El piloto chileno debió ser rescatado en helicóptero cuando ocupaba el tercer lugar de la décima etapa del Dakar
Es una sensación muy, muy amarga. No se lo deseo a nadie, relató Tomás de Gavardo, quien rescató a su amigo. Tenían el sueño de completar juntos la exigente carrera.
El temido rally Dakar cobró su primera víctima nacional y, con la suerte del chileno, justo se trató de Ruy Barbosa, que hasta ahora era la gran revelación de la carrera. De acuerdo a los canales oficiales, alrededor del kilómetro 307 de la décima etapa, que consta de 540 km, el corredor de 26 años sufrió una fuerte caída que, además de dejarle la moto para la historia, le significó una luxación del hombro derecho. Con ese diagnóstico no había mucho más que hacer y el «Ruy chico» debió poner fin a su travesía que pintaba para histórica.
La tragedia en el desierto de Arabia Saudita, para peor, se escribió cuando quedaban pocos minutos para completar la prueba que unía el campamento base con la ciudad de Bisha. El ex campeón juvenil de enduro cayó sobre un foso de arena suelta, que lo arrojó lejos. Quizás más que la lesión, que obligó a sacarlo en helicóptero del lugar, a Barbosa le dolió tener que decirle adiós a un Dakar donde marchaba en el tercer puesto de la serie Rally 2, convirtiéndose hasta ese minuto en el mejor debutante chileno en la historia de la competencia motor más extrema del mundo.
Después de irse a tierra uno de los primeros en socorrer a Ruy Barbosa fue su amigo Tomás de Gavardo, que relató con espanto la escena que presenció. «Fue de las cosas más difíciles que me ha tocado en mi carrera deportiva o en mi vida, tener que poner a mi amigo Rui adentro del helicóptero fue horrible. Pillarlo ahí… cuando faltaba muy poquito para la meta, unos 50 kilómetros», relató De Gavardo, hijo del Cóndor de Huelquén, que debido al accidente de su partner de mil batallas se convirtió en el único chileno que sigue en carrera en la categoría de motos de esta dura edición dakariana.

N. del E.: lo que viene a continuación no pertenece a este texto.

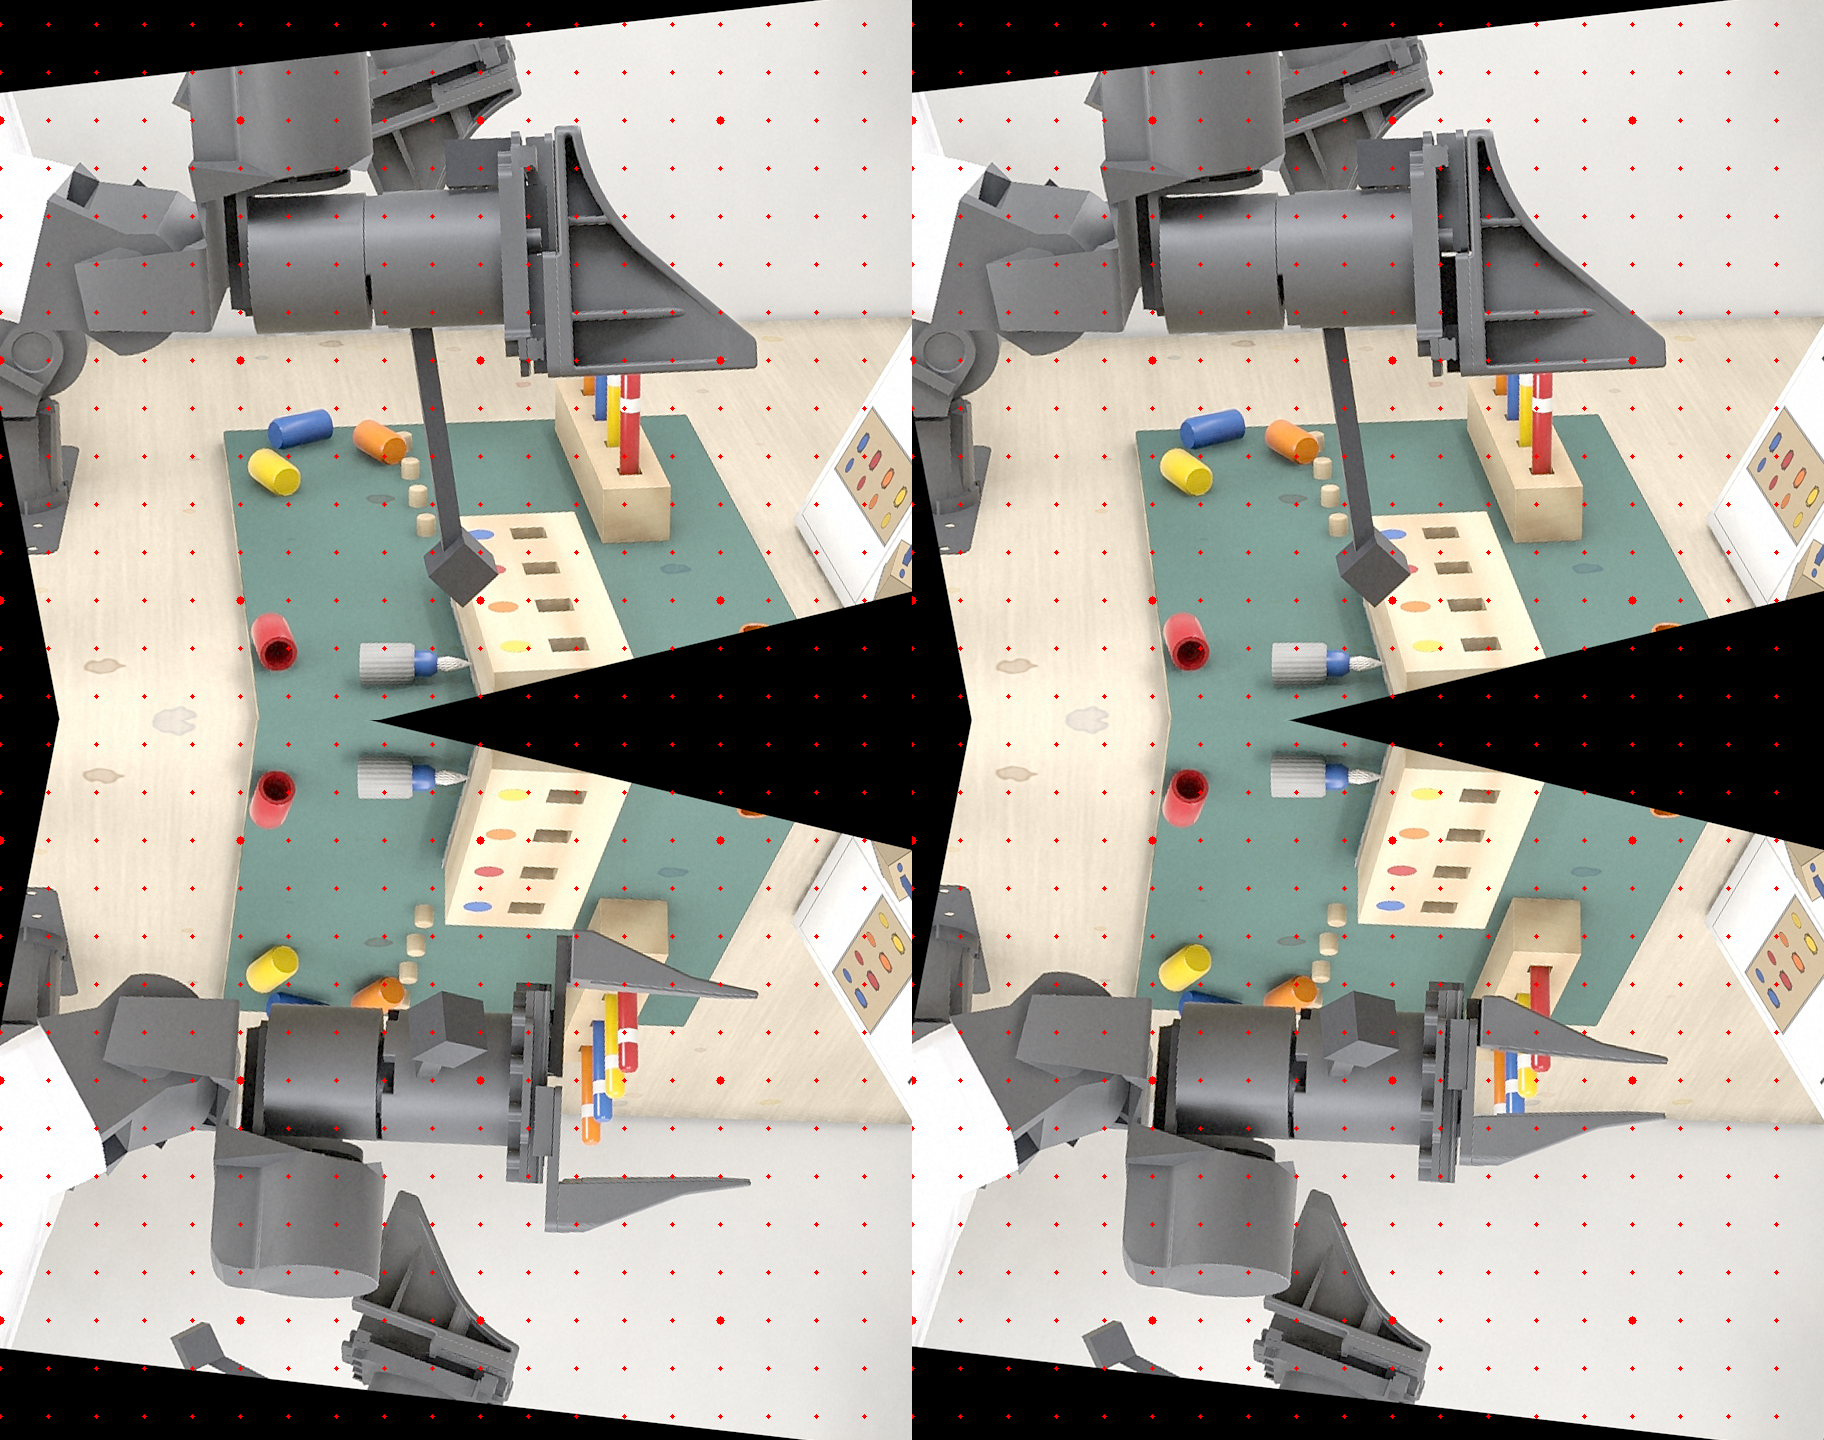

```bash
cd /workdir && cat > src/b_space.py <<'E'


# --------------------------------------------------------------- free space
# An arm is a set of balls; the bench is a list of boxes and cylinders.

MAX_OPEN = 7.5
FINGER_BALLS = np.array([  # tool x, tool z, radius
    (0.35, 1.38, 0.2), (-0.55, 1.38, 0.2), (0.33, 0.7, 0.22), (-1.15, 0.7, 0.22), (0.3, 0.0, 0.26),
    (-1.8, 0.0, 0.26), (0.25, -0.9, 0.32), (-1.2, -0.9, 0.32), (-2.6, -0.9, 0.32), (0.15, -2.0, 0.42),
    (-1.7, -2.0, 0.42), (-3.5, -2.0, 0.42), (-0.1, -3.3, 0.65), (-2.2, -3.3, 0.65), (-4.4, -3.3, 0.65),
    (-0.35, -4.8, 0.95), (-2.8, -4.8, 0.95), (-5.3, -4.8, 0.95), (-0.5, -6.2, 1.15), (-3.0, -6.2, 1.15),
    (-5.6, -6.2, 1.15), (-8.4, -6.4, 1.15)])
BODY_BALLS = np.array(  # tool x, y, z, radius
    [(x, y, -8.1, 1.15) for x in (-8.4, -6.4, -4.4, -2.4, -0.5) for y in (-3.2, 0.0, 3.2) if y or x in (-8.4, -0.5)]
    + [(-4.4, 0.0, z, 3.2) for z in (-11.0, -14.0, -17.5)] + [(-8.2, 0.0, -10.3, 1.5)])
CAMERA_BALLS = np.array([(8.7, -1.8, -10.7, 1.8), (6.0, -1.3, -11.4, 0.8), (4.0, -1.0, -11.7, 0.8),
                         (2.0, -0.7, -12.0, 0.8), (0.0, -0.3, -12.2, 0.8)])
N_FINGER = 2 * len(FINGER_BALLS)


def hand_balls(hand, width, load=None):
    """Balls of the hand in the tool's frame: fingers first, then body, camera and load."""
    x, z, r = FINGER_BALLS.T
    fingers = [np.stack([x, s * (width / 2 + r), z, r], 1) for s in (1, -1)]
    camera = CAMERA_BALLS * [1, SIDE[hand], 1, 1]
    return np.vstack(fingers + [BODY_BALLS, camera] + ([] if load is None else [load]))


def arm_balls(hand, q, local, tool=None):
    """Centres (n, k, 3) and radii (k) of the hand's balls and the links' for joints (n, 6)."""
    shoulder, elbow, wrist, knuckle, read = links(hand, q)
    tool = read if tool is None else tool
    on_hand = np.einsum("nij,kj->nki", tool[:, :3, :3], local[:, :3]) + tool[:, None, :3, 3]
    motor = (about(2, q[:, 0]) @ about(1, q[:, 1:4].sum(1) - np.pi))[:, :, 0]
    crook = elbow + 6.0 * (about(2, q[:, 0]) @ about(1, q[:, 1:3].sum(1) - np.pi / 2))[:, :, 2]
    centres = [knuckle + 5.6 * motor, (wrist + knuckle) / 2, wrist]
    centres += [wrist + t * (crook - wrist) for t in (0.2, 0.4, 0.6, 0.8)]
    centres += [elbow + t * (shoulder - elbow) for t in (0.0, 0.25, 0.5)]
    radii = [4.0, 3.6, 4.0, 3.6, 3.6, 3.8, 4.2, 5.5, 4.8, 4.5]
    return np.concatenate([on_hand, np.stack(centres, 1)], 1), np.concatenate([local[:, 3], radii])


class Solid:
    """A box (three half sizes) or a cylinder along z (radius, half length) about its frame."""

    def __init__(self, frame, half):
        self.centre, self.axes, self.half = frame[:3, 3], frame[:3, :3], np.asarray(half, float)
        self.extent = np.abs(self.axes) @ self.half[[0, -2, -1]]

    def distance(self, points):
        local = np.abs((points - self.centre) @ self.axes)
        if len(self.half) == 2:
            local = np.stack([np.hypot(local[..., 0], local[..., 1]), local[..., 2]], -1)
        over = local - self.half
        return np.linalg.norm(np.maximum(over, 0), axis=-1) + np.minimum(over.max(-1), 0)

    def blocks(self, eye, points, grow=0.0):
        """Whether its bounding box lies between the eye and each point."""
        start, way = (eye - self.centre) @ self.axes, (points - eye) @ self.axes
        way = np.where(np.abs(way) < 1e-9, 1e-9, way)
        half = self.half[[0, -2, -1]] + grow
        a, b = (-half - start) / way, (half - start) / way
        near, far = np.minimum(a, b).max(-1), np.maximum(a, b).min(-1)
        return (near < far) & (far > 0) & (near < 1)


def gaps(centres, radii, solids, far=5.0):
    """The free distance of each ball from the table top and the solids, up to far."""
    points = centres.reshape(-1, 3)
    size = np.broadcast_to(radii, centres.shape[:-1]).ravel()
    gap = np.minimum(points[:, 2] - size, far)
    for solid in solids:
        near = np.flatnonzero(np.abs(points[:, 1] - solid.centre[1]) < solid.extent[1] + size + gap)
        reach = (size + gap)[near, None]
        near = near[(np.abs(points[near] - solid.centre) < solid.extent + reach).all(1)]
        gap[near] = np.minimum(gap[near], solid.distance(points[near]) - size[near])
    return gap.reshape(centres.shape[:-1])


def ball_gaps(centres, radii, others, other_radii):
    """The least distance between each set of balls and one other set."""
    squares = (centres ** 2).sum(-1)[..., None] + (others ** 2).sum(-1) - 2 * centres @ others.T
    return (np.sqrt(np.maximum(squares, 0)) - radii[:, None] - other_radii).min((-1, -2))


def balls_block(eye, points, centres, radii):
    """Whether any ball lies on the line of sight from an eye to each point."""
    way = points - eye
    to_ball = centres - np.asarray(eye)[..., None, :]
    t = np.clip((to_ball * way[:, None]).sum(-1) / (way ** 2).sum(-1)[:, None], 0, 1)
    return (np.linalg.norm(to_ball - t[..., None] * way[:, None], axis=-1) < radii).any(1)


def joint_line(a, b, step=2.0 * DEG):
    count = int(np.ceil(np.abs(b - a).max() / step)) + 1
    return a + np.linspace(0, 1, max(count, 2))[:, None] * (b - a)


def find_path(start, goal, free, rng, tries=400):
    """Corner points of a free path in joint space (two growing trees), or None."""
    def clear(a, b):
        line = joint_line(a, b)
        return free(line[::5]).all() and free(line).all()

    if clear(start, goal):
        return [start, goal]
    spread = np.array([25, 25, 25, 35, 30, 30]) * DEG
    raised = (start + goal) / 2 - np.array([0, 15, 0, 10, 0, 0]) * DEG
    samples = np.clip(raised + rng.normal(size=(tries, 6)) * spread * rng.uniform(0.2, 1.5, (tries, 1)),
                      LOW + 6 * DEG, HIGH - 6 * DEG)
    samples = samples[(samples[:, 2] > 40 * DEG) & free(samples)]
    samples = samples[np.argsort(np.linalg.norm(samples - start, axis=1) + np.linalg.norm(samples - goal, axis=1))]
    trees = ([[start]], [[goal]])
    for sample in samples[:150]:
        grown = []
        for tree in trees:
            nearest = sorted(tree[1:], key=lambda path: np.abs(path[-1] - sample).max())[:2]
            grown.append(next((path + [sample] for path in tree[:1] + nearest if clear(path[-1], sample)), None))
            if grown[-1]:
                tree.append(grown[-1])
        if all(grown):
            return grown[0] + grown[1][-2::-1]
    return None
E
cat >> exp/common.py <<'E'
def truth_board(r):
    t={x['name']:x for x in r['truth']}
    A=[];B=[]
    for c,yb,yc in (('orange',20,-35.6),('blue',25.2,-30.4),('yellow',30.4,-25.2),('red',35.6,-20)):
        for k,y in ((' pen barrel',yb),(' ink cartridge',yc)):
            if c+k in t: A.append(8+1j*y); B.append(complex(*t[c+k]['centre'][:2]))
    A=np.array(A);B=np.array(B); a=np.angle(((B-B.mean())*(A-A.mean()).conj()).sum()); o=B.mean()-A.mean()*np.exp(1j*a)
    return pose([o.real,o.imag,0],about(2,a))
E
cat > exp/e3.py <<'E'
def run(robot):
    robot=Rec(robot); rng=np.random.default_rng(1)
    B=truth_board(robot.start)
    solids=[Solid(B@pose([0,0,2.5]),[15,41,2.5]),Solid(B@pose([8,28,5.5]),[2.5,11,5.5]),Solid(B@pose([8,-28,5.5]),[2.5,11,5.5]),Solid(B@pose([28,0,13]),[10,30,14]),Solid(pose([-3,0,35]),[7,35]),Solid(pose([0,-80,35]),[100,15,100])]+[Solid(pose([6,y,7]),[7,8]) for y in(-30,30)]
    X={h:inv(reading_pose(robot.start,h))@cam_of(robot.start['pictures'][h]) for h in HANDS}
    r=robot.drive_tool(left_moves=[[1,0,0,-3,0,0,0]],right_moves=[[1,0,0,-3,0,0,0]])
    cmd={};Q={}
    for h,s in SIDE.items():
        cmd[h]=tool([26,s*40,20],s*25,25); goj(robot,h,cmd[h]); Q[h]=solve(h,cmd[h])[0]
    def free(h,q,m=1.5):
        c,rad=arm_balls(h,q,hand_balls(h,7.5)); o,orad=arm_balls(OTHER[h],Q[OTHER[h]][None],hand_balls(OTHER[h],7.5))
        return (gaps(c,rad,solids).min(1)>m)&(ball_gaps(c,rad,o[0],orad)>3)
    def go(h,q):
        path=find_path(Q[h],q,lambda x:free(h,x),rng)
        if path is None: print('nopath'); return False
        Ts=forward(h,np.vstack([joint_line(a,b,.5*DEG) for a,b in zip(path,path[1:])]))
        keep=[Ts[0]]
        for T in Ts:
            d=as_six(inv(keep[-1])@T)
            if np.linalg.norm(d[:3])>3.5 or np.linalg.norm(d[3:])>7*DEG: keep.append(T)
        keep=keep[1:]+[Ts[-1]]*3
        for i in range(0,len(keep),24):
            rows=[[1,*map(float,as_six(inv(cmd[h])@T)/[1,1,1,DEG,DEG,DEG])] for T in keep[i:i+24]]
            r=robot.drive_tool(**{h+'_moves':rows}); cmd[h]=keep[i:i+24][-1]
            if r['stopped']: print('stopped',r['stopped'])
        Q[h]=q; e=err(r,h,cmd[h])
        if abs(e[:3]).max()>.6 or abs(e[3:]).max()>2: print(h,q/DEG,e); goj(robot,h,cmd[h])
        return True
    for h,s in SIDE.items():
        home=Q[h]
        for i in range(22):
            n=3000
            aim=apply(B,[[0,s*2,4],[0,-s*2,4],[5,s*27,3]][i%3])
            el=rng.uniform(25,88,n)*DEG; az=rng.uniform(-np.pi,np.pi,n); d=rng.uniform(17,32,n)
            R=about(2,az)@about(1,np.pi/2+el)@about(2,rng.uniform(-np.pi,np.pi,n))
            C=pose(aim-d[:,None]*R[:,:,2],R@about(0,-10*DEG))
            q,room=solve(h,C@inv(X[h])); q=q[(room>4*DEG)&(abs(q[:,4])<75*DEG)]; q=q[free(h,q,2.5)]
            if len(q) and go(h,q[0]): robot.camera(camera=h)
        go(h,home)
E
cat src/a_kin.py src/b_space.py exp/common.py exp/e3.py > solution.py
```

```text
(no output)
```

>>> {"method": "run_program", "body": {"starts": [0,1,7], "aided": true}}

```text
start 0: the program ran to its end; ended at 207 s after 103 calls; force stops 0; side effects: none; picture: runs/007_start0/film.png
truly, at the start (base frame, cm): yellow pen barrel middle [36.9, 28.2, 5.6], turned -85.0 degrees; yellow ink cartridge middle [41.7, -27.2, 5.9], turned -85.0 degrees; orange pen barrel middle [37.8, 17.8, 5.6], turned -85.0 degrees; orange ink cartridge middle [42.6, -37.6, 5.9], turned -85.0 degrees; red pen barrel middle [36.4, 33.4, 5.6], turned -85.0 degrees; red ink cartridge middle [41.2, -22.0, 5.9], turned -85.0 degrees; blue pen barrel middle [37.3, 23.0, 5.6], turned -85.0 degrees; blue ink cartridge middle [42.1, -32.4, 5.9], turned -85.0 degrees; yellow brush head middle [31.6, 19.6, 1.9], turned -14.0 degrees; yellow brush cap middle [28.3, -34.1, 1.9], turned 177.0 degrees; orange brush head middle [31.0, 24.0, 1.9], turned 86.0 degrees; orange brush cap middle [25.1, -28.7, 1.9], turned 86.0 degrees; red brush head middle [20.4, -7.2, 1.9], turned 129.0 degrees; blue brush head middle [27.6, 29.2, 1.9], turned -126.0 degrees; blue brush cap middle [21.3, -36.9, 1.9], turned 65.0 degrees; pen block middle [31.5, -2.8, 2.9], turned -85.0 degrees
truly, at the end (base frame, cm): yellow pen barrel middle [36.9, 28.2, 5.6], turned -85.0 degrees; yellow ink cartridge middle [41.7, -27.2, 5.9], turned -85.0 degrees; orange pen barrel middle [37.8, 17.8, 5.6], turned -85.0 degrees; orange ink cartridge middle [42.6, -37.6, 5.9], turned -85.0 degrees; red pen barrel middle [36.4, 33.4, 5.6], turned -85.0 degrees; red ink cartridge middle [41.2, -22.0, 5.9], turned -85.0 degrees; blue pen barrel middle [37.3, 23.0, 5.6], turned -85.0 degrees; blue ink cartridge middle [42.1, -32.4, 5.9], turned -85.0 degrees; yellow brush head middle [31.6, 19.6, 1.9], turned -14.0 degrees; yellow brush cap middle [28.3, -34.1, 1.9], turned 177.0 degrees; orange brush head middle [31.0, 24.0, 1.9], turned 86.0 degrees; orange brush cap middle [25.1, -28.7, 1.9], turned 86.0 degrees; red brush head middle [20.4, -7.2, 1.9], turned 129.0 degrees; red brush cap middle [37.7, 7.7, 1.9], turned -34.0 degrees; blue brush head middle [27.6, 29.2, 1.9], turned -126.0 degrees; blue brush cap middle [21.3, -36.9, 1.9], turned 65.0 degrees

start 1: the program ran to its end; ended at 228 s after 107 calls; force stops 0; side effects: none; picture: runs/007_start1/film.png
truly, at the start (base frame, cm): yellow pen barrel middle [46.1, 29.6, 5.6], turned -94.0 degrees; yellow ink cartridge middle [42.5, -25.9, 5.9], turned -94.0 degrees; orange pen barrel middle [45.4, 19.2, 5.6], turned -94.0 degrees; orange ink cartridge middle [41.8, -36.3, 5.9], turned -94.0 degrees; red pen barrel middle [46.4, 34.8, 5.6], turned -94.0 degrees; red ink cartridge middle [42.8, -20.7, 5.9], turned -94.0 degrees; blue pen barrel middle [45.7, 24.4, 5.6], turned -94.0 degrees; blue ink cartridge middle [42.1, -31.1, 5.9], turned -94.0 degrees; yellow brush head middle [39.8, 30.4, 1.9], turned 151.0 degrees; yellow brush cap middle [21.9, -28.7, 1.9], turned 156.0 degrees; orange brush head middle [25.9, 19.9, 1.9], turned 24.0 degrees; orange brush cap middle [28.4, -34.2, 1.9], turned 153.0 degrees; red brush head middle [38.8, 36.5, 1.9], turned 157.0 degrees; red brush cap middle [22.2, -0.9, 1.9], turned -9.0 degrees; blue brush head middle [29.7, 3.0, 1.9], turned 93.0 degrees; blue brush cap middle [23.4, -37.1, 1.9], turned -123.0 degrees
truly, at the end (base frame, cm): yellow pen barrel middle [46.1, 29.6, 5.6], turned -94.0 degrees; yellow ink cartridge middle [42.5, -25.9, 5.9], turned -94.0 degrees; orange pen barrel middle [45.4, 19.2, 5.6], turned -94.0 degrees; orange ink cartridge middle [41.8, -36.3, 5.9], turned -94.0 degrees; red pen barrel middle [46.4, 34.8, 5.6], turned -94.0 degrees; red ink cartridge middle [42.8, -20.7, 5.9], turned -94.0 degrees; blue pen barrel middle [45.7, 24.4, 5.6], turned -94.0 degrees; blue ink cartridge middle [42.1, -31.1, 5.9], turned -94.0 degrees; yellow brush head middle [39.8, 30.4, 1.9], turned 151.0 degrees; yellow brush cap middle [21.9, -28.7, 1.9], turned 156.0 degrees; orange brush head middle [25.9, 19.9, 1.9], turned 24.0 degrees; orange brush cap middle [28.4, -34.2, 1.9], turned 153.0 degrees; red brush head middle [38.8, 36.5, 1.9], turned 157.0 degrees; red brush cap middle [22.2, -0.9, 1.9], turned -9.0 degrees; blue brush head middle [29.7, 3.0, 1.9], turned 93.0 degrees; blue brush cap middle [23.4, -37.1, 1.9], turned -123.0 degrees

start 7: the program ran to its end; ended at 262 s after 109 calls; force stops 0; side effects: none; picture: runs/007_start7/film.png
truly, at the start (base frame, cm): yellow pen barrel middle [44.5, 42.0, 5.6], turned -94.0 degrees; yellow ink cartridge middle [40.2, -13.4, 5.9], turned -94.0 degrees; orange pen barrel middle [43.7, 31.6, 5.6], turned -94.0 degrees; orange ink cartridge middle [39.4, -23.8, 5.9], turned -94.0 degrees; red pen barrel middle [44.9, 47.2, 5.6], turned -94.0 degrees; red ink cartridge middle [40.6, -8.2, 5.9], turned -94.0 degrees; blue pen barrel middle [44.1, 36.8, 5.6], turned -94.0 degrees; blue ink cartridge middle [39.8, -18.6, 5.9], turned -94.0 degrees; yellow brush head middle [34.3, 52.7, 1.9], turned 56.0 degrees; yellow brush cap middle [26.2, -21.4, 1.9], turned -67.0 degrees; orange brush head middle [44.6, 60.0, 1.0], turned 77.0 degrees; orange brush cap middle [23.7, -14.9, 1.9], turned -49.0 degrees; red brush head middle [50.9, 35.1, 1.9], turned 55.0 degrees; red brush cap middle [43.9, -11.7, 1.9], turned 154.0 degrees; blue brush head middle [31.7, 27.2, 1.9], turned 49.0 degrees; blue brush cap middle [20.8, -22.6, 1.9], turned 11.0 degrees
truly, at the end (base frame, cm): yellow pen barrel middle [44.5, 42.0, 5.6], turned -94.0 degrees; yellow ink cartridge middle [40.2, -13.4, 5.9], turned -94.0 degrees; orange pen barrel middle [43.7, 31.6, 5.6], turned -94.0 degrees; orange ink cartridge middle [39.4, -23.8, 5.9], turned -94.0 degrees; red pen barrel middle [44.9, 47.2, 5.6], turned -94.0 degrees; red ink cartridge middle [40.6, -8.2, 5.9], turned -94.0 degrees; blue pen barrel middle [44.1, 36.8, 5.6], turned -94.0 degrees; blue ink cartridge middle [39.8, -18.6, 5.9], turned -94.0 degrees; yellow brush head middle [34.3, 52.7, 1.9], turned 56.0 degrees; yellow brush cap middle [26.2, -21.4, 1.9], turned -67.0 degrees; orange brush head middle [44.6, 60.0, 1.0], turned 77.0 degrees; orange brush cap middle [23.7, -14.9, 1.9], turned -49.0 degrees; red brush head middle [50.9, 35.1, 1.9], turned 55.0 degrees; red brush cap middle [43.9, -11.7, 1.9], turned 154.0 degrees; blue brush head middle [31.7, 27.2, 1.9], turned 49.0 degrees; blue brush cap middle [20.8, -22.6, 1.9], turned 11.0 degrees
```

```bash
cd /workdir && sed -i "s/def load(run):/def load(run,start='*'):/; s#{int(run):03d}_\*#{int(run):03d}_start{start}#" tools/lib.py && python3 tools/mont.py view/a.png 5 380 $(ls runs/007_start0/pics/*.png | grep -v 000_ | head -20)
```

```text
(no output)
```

«Por suerte está bien, está estable, pero es una sensación muy, muy amarga, la verdad. No se lo deseo a nadie. Nuestro sueño era llegar juntos a la meta y que termine así para él es doloroso», agregó Tomás, que sigue en competencia con la rodilla derecha para la miseria, esforzándose para completar la prueba que concluye este sábado 17 de enero.
Luego de ser rescatado, Barbosa fue llevado a la enfermería y a la espera del parte médico definitivo compartió las difíciles sensaciones que se apoderaron de su corazón a tan poco de alcanzar la meta en este primer Dakar que corría en su vida. «Lamentablemente mi Dakar se terminó en la etapa 10 a 50 kilómetros de la meta», escribió en su cuenta de Instagram (@ruybarbosamotos, 46 mil seguidores). «Gracias a Dios estoy vivo y sano. Gracias a Martim Ventura, Edgar Canet y Tomás de Gavardo por haberme asistido», agregó consciente de que tal vez sin la ayuda de sus amigos otro gallo hubiera cantado.
«Hoy iba todo muy bien hasta que pasó esto. Estoy con mucha pena pero hice un tremendo trabajo. Gracias, Dios», concluyó el piloto nacional, que animado por Francisco «Chaleco» López se embarcó en el primer Dakar de su carrera y cuya meta era llegar entre los 20 mejores.